Helen Weeks is pregnant. Very pregnant. She's stuck in a cramped flat with noisy neighbours and a partner who doesn't seem overjoyed at the thought of the pending arrival. Mind you, that's partly Helen's fault, as she's been playing away from home. Things get even worse though, when a violent death changes her life for ever, and puts her at risk as she tries to find out the truth.

IN THE DARK is a (presumably) standalone outing from the author of the excellent DI Tom Thorne series (Thorne, aka DI Spiky Bugger, makes a cameo appearance in the book).

It's a story that could have been lifted directly from the newspaper headlines – gun crime in London, gang violence and bystanders caught up in what happens. Shots are fired at a car one rainy London night, and it swerves onto the pavement, killing a man at a bus stop. Police assume it's gang warfare. But then people take the law into their own hands and the body count rockets.

Billingham's a first-class story-teller and IN THE DARK counts as a page-turner. But ultimately it just falls short of what the author has achieved in that consistently strong Thorne series.

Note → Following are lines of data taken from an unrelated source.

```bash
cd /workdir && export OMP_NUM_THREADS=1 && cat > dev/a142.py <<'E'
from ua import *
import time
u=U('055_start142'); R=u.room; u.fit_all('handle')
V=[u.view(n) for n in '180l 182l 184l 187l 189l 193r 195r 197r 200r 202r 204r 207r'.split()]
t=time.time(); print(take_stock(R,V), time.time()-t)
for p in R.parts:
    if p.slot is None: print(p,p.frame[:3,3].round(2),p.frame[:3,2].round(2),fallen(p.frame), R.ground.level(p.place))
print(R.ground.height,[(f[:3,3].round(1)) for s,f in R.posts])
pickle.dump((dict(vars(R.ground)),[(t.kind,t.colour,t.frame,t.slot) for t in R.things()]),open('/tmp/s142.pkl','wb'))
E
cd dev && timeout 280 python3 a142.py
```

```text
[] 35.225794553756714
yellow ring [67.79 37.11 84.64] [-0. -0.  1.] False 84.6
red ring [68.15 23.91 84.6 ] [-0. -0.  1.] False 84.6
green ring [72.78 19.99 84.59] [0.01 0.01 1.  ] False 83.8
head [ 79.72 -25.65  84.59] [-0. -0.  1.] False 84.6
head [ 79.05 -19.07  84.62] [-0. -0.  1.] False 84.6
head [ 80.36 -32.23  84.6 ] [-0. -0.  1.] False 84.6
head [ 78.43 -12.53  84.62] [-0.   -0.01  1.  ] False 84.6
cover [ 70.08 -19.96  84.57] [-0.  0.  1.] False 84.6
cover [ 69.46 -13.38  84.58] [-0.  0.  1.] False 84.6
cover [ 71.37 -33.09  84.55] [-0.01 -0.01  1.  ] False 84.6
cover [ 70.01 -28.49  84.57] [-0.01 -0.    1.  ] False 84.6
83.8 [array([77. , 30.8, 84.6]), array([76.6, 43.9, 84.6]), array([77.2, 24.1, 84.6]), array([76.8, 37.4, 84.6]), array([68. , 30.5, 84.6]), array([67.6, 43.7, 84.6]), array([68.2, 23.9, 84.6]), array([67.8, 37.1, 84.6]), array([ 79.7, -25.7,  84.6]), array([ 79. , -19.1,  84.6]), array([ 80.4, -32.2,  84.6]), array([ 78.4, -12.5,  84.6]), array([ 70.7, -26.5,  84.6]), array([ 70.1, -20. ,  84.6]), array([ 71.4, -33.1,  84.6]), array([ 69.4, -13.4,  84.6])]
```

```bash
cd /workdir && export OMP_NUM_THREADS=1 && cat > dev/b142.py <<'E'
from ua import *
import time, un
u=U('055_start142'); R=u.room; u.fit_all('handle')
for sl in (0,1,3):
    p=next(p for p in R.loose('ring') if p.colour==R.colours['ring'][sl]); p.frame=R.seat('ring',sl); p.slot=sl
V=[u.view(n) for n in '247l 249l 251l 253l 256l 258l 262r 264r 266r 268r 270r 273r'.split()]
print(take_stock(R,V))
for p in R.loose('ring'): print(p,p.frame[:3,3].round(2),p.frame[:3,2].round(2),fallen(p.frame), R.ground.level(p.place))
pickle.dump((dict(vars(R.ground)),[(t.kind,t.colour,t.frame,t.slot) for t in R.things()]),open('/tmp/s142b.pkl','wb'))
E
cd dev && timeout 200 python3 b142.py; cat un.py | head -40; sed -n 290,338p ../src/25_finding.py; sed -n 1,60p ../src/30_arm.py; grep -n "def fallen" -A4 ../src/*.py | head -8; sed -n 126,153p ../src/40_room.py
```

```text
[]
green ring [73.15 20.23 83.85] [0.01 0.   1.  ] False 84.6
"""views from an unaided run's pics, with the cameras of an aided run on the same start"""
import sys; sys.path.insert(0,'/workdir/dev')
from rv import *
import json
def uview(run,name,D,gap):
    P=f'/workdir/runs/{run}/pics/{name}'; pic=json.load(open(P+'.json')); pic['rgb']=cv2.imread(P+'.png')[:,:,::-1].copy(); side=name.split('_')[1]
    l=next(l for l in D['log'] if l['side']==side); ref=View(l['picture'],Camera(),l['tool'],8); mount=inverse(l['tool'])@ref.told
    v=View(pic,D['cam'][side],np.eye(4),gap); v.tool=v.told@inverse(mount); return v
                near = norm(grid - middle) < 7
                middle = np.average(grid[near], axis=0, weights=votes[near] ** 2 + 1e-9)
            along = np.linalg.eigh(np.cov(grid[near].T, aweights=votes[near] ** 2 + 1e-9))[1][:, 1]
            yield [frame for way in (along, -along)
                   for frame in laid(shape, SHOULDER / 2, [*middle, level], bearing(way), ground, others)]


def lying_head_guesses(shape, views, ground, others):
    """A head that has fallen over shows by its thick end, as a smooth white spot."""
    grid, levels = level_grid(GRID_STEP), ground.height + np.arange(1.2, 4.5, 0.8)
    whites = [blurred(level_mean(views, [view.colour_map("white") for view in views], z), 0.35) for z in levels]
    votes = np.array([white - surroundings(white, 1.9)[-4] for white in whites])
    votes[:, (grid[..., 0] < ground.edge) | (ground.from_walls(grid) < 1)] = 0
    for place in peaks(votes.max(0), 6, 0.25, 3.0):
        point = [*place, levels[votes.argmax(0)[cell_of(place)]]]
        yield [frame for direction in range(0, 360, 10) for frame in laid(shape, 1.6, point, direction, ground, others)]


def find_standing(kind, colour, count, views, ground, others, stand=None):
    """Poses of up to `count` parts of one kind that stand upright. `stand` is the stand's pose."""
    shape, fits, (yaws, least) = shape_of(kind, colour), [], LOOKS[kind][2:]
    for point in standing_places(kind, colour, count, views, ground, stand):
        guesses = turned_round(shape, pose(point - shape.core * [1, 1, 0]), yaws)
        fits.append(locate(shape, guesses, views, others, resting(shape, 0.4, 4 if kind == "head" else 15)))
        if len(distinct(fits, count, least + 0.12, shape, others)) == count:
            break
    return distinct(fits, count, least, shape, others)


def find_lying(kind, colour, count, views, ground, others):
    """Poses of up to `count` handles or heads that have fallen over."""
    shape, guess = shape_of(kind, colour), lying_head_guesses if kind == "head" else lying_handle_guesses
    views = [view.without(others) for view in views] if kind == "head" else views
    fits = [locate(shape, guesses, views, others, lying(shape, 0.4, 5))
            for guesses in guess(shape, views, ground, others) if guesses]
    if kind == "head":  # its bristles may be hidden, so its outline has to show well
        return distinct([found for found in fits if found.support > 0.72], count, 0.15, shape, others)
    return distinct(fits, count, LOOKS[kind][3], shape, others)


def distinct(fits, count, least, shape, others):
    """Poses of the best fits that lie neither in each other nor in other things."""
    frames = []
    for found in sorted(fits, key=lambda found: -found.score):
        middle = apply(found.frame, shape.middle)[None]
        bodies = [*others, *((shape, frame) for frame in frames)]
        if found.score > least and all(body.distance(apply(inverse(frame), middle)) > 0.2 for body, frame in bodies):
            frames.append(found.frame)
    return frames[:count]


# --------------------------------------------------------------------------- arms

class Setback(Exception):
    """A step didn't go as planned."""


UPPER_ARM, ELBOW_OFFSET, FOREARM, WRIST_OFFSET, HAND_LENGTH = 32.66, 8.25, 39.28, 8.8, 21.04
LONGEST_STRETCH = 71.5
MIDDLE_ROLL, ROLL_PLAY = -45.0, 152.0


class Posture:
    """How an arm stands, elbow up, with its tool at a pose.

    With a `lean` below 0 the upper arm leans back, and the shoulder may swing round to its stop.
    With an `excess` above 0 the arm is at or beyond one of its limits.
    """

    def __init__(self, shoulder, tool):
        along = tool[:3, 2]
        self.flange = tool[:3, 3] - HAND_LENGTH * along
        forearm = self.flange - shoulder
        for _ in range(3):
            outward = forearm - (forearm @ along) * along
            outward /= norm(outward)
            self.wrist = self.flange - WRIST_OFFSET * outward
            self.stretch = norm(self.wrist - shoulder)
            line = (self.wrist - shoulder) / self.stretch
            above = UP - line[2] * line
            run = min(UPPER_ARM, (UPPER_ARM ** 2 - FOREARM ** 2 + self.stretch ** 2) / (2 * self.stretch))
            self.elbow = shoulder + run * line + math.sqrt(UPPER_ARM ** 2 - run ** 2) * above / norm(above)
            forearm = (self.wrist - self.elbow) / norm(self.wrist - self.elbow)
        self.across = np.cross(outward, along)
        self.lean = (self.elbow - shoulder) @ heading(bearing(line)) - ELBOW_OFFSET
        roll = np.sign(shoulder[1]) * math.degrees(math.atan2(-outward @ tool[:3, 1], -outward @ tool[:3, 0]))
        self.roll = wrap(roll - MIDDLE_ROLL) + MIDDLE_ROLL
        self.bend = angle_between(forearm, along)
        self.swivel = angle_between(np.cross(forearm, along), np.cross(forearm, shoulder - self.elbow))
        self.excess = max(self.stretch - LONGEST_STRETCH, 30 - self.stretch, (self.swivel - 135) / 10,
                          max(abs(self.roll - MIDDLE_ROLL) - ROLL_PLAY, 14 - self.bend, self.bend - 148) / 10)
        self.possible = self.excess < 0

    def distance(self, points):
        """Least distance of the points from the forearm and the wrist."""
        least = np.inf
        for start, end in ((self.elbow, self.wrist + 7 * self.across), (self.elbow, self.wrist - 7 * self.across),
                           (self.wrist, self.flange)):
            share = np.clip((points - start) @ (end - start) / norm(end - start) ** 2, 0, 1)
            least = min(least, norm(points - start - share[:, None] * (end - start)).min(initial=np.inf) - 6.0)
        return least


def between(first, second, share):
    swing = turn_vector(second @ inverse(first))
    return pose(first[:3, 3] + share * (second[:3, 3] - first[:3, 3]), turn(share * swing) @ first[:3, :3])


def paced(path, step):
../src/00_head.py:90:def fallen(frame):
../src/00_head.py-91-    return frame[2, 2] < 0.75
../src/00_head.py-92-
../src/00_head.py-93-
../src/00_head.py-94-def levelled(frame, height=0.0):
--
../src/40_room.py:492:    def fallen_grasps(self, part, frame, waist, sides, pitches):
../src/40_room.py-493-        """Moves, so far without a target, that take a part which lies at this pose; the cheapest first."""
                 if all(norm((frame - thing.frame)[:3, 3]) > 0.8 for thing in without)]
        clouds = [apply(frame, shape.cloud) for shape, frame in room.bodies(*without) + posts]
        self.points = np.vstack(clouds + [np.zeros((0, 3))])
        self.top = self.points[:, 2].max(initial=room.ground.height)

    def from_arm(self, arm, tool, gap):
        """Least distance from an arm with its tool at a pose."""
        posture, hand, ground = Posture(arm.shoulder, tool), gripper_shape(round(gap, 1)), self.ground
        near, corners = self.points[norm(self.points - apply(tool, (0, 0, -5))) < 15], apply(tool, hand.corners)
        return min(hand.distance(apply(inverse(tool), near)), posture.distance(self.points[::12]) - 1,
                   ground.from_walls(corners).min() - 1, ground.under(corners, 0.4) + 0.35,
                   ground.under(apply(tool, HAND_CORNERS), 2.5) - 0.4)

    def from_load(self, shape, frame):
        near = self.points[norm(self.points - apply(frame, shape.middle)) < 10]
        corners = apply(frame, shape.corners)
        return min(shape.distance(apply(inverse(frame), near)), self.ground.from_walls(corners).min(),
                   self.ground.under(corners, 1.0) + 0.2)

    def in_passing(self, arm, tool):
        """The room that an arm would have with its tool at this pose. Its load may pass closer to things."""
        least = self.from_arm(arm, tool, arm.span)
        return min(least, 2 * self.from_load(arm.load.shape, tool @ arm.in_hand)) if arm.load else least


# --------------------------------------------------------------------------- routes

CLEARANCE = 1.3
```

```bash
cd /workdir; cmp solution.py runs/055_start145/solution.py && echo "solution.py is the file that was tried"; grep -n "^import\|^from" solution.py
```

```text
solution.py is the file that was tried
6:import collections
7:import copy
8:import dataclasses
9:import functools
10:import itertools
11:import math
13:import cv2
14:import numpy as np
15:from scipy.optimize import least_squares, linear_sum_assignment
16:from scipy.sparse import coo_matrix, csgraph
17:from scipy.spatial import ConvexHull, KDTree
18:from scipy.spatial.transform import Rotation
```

I remain undecided about Helen. She's a gutsy character who hauls all round London despite the fact the baby is due, putting herself in danger as she tries to unravel what happened that rainy night. But the pregnant woman gimmick feels a bit Fargo – or like the brilliant Comic Strip cop show spoof Detectives on the Edge of a Nervous Breakdown, where every detective cliché was present and correct!

I can't shake off the feeling that the plot would have worked perfectly well without Helen being pregnant. It's OK to show a strong female character without going overboard on private life, and the impending sprog angle just seemed to add one unnecessary layer to an already complex character. Her affair is glossed over far too quickly, though.

The one character I did want to see more of was Theo, the young gang member who has dreams of bettering his life and escaping from the sink estate with his girlfriend and baby son, but who gets caught up in peer pressure and fast-moving violence.

The promised final twist isn't really that dramatic, and Billingham requires you to make a couple of leaps of faith with him and the characters along the way. And if you like your tales tied up at least semi-neatly, you'll twitch at this one – it's the kind of ending where you wonder whether the publisher forgot to print the last few pages.